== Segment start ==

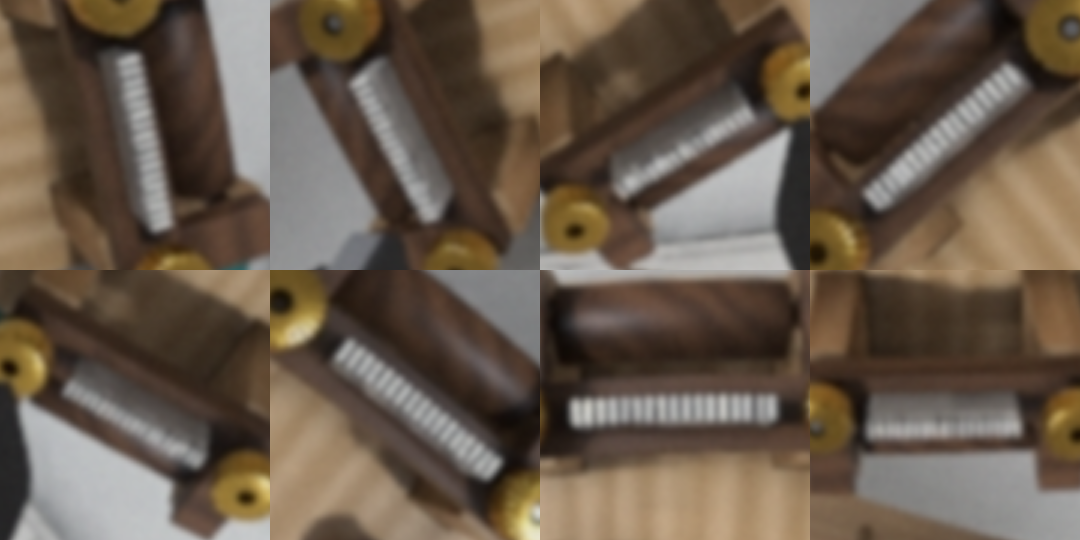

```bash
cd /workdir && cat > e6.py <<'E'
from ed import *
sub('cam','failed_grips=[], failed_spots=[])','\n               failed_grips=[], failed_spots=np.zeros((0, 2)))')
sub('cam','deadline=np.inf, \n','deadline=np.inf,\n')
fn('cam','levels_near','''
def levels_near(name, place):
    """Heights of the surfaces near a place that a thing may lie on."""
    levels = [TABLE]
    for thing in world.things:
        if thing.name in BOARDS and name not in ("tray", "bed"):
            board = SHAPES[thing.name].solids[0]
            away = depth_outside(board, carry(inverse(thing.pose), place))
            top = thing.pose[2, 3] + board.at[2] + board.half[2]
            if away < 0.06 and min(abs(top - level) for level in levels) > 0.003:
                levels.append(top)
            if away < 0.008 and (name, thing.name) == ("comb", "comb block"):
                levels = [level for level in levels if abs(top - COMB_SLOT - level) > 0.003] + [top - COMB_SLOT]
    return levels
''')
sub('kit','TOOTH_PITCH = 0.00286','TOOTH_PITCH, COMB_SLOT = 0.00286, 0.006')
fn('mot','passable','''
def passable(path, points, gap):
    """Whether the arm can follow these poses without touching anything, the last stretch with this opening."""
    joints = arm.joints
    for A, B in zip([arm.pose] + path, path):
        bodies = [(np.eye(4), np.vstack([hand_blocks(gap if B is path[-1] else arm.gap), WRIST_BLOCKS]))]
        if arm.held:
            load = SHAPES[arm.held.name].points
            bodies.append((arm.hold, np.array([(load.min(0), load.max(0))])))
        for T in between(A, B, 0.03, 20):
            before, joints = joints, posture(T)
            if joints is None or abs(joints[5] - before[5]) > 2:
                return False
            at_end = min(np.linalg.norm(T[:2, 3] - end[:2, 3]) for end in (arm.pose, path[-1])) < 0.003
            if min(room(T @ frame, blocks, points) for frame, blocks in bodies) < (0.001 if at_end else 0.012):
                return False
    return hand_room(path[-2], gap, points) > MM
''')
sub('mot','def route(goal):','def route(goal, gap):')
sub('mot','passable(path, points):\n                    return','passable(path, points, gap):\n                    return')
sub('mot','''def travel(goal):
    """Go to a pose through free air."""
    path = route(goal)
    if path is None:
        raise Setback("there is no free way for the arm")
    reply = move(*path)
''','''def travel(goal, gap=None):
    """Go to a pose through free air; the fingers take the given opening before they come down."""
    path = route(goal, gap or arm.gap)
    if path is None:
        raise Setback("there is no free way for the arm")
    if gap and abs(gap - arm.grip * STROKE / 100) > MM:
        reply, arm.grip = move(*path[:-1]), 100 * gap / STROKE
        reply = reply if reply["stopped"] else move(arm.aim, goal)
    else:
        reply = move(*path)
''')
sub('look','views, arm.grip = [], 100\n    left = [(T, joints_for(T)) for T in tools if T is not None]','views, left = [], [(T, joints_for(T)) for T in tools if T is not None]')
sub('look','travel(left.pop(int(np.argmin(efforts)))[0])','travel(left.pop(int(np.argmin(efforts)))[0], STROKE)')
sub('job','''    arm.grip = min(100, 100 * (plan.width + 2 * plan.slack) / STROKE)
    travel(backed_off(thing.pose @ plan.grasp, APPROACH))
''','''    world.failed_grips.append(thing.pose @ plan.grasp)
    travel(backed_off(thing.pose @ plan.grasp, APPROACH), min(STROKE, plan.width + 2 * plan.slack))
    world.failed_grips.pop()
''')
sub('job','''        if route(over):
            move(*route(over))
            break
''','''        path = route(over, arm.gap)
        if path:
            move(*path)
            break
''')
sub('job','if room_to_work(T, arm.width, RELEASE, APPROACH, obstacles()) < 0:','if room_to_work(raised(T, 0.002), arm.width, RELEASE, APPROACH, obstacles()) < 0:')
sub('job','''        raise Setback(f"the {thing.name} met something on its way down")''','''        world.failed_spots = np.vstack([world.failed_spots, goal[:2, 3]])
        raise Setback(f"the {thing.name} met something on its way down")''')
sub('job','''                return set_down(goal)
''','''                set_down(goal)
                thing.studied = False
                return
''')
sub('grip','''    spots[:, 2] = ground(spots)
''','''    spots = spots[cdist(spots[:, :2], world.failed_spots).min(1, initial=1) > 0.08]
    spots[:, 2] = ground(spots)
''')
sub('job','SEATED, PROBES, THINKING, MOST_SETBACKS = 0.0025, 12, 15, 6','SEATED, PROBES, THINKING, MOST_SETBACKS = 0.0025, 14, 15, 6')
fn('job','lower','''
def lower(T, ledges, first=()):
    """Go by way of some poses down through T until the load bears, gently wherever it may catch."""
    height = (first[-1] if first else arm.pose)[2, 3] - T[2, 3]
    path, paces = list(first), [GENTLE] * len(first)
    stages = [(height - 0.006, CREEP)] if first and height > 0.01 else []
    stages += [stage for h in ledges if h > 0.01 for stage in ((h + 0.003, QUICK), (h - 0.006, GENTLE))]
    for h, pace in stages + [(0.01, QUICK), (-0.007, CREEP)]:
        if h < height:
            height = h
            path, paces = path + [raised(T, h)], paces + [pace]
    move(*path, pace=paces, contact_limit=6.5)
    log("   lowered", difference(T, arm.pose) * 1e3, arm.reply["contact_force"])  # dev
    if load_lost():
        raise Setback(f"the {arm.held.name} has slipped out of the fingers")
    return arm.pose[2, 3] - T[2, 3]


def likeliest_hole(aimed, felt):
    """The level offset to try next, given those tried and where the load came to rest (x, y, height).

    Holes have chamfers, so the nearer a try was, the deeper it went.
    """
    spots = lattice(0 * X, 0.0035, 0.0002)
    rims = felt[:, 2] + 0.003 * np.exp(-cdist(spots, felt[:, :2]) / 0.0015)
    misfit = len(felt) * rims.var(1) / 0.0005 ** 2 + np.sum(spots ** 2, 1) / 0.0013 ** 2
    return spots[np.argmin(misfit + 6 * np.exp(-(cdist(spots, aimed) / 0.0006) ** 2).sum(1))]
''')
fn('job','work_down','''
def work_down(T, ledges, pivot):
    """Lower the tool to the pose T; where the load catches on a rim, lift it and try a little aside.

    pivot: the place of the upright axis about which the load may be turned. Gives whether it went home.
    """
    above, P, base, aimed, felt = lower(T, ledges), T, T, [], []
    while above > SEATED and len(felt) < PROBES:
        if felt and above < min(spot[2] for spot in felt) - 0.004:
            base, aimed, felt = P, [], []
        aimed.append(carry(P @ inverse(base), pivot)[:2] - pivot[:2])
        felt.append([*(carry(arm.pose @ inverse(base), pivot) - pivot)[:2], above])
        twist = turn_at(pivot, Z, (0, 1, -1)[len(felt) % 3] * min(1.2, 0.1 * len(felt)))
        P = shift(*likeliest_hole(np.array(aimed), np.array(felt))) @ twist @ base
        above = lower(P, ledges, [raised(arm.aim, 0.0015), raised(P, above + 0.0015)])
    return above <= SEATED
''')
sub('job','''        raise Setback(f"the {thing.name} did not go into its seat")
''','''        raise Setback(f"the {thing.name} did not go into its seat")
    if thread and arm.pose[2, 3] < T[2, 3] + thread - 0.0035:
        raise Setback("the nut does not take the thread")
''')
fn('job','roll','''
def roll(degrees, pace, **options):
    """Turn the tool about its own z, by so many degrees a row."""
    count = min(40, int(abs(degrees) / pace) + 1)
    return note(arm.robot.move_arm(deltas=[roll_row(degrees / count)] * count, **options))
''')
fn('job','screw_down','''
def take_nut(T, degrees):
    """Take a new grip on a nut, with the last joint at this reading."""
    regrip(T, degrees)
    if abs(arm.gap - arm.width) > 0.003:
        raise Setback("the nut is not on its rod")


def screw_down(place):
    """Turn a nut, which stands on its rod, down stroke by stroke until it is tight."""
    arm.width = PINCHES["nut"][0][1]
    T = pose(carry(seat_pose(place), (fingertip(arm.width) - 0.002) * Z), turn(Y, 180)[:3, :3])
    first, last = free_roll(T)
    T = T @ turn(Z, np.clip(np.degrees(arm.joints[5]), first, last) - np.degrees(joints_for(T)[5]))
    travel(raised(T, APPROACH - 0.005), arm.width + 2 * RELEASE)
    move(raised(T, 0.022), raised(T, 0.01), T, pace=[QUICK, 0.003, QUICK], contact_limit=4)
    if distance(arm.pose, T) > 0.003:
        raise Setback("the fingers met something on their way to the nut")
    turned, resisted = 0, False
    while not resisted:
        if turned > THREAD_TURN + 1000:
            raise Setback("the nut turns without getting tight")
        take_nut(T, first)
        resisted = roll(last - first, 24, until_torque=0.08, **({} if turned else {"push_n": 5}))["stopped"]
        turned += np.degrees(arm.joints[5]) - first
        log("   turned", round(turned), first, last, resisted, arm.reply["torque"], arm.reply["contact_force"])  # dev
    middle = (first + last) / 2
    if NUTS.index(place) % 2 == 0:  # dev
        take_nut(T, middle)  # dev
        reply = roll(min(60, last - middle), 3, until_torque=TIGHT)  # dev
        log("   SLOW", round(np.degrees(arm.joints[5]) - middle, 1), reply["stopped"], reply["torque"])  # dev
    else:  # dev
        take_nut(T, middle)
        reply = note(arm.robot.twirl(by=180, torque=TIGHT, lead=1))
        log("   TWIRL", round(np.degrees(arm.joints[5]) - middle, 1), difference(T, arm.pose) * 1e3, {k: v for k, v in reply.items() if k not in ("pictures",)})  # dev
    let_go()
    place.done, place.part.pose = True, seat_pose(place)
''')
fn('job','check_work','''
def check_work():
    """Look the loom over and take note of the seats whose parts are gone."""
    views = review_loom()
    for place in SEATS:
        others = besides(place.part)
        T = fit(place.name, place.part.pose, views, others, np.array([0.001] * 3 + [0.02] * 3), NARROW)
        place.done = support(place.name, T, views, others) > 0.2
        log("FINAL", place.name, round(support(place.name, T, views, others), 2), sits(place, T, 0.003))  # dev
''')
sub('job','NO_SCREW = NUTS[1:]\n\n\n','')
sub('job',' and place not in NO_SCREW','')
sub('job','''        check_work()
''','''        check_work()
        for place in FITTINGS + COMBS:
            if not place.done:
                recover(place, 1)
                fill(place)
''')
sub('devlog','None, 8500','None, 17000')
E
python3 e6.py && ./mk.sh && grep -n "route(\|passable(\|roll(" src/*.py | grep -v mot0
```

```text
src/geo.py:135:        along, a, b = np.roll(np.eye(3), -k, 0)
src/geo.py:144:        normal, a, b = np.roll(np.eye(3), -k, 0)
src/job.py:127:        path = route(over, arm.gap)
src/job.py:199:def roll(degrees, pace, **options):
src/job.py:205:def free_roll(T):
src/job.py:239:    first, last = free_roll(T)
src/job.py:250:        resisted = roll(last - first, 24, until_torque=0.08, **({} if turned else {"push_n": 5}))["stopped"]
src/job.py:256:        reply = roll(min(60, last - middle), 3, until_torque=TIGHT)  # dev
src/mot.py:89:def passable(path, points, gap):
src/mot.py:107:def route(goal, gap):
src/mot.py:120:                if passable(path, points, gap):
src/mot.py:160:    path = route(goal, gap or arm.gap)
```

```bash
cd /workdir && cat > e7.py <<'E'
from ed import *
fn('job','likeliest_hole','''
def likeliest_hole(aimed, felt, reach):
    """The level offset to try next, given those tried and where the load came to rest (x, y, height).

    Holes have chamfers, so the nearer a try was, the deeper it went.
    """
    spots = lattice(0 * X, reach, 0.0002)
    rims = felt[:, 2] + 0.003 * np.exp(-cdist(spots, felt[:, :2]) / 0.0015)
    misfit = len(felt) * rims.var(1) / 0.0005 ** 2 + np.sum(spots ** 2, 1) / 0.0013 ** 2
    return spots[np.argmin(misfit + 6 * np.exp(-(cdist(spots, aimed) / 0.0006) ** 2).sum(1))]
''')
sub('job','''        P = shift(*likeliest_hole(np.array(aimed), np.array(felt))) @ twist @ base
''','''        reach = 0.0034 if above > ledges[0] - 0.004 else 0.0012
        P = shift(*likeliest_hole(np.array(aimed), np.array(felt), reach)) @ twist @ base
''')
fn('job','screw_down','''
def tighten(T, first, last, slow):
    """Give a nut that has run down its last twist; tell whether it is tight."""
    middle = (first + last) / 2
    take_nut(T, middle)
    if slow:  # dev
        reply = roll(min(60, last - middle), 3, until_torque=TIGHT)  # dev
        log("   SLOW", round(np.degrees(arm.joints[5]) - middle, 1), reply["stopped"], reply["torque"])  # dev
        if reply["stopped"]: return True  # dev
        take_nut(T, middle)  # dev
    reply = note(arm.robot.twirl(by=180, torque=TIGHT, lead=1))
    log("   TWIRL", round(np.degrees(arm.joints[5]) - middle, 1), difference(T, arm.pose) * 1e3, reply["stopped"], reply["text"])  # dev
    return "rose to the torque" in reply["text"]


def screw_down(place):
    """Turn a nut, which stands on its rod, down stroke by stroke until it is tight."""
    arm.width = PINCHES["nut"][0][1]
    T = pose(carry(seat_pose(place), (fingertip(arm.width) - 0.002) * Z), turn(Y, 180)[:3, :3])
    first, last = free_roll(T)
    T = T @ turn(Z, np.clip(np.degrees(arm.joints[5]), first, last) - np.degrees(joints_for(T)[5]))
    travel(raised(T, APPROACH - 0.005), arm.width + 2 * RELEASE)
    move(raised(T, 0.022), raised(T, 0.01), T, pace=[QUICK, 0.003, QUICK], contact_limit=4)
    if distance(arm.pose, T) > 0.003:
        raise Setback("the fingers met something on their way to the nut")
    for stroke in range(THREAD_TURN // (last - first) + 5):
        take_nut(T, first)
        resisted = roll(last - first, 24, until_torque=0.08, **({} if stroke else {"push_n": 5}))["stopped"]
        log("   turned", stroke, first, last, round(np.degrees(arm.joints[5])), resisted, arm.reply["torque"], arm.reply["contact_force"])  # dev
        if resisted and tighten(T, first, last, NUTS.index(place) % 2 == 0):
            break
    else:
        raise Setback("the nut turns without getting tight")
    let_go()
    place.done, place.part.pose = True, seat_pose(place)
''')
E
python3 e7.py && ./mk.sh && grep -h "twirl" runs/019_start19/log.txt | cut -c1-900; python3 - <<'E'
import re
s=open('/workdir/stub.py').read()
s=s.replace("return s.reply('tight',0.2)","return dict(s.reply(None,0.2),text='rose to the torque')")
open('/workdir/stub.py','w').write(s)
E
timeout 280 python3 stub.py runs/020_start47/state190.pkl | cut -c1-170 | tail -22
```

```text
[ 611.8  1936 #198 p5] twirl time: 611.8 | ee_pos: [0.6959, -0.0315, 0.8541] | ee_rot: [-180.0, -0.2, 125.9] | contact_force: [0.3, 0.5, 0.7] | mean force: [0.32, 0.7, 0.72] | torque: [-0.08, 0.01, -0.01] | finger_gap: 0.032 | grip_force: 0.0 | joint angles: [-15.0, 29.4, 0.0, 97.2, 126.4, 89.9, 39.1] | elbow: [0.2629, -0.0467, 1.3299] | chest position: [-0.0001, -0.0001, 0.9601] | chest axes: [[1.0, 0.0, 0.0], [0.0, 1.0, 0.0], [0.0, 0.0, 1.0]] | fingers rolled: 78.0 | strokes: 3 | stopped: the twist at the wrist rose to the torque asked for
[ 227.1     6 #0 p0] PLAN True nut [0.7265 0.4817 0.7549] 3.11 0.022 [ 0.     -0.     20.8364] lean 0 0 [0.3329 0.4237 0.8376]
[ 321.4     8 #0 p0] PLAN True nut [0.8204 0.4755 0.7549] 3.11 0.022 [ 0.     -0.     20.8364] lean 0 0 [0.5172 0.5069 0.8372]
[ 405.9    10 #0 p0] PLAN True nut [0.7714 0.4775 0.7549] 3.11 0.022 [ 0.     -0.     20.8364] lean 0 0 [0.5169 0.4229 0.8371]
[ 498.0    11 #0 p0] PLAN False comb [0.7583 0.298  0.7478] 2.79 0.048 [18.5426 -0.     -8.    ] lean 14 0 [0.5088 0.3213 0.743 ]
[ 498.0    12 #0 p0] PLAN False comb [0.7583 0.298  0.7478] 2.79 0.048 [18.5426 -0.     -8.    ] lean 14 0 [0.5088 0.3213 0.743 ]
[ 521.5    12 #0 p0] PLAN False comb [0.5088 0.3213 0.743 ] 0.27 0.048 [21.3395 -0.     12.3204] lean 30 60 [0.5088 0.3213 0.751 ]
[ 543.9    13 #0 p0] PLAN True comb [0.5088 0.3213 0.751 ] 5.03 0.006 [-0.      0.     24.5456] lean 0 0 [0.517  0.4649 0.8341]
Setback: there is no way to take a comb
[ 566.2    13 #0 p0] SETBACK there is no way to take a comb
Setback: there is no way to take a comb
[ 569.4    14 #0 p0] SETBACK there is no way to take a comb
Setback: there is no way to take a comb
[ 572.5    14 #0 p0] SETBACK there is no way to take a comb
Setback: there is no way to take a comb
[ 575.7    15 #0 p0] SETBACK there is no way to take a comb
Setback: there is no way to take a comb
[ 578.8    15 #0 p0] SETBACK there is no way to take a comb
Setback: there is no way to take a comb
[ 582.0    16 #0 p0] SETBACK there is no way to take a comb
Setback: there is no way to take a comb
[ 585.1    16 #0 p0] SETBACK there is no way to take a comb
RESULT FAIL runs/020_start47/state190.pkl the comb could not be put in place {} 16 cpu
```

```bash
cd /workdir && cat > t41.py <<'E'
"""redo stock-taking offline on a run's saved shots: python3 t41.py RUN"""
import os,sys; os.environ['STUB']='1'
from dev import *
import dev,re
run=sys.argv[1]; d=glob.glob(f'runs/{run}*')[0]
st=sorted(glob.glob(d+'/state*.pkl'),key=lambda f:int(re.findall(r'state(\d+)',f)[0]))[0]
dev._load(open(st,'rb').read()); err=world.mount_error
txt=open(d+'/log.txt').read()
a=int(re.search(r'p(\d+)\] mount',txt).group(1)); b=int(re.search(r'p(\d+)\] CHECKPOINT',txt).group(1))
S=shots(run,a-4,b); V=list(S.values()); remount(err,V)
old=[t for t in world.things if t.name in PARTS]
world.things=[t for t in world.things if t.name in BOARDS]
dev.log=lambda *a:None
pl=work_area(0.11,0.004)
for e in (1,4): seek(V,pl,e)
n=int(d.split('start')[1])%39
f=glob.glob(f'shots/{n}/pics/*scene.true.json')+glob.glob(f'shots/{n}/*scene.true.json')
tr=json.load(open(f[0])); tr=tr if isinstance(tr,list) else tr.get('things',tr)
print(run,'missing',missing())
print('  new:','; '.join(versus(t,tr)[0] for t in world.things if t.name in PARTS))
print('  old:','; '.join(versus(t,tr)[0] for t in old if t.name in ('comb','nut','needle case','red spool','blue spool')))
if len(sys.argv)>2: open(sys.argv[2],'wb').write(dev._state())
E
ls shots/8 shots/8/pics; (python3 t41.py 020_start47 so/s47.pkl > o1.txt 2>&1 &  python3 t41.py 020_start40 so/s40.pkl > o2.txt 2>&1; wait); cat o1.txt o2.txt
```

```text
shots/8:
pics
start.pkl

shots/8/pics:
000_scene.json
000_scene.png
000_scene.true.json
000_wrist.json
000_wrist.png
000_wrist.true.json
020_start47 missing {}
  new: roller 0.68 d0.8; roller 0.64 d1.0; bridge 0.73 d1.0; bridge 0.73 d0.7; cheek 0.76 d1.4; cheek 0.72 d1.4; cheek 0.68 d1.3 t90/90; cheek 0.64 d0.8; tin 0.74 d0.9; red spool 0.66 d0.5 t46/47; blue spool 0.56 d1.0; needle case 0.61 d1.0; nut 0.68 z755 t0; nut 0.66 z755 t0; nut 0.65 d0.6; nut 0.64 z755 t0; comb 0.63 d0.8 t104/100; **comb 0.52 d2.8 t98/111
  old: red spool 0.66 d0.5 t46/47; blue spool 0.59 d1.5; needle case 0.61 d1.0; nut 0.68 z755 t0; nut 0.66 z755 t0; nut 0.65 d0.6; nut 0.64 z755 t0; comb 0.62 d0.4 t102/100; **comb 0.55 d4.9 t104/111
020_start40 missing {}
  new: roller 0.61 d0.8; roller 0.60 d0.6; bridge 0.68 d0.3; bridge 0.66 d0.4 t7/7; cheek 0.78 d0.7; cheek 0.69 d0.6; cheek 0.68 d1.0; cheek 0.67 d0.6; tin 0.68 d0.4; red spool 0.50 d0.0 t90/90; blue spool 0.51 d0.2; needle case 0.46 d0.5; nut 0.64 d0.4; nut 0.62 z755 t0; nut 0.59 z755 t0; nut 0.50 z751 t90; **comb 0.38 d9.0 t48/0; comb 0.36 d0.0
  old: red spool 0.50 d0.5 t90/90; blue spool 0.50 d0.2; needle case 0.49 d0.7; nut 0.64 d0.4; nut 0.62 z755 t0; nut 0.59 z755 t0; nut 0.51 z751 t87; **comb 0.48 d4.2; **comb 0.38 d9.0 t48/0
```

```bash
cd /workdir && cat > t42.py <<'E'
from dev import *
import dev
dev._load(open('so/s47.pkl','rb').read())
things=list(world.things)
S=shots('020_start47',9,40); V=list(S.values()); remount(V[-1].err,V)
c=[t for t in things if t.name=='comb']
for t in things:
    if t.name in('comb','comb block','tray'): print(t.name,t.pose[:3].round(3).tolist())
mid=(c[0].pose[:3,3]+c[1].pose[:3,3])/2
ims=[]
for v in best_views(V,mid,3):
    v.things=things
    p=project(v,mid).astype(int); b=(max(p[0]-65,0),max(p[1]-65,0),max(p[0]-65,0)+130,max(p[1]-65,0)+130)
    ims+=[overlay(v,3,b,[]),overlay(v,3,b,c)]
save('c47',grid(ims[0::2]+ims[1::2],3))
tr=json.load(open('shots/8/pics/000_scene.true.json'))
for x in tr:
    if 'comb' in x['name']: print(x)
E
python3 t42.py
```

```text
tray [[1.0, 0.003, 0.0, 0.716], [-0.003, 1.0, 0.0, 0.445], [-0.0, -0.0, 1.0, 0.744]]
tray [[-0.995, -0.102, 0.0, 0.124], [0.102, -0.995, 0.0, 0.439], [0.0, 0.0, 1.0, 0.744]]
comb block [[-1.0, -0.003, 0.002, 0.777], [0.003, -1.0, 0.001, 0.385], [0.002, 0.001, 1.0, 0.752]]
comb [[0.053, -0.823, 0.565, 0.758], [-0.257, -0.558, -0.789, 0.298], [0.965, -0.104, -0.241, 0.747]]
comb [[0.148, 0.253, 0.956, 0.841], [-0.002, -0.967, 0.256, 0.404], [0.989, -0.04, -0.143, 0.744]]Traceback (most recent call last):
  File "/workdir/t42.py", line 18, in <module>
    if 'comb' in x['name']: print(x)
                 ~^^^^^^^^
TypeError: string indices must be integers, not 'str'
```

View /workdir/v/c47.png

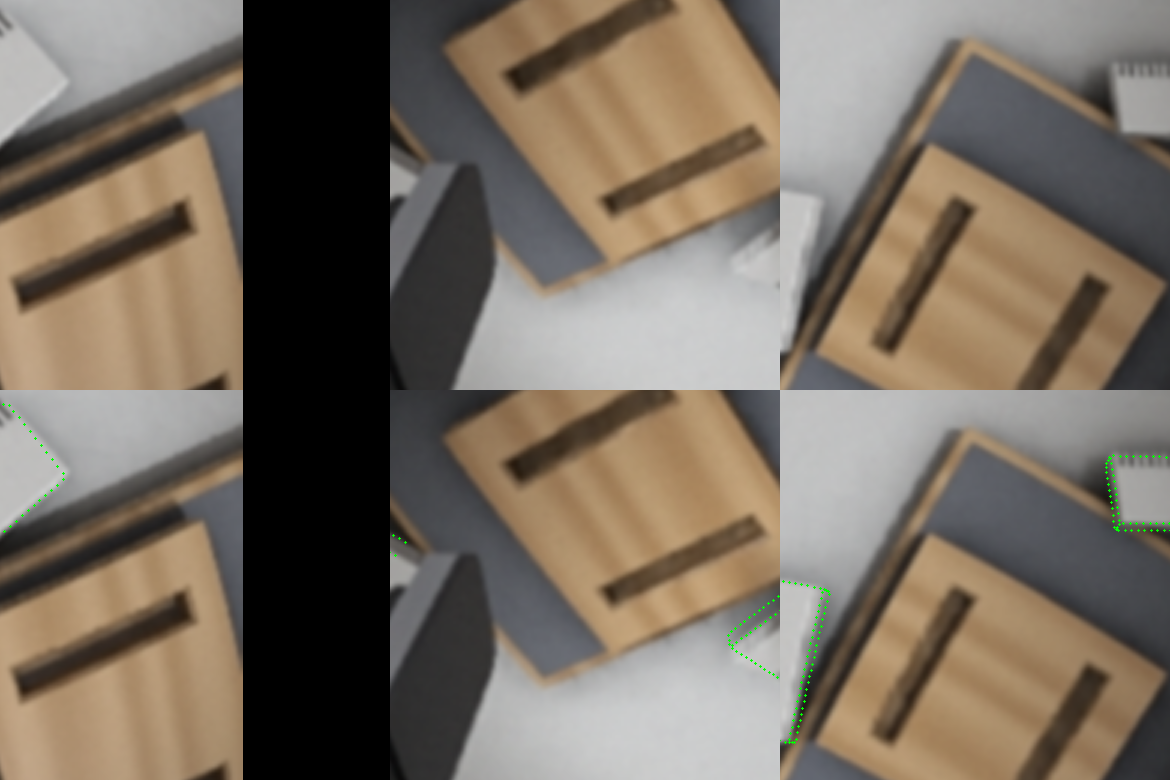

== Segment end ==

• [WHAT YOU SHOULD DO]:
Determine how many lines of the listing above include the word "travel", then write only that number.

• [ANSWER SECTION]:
7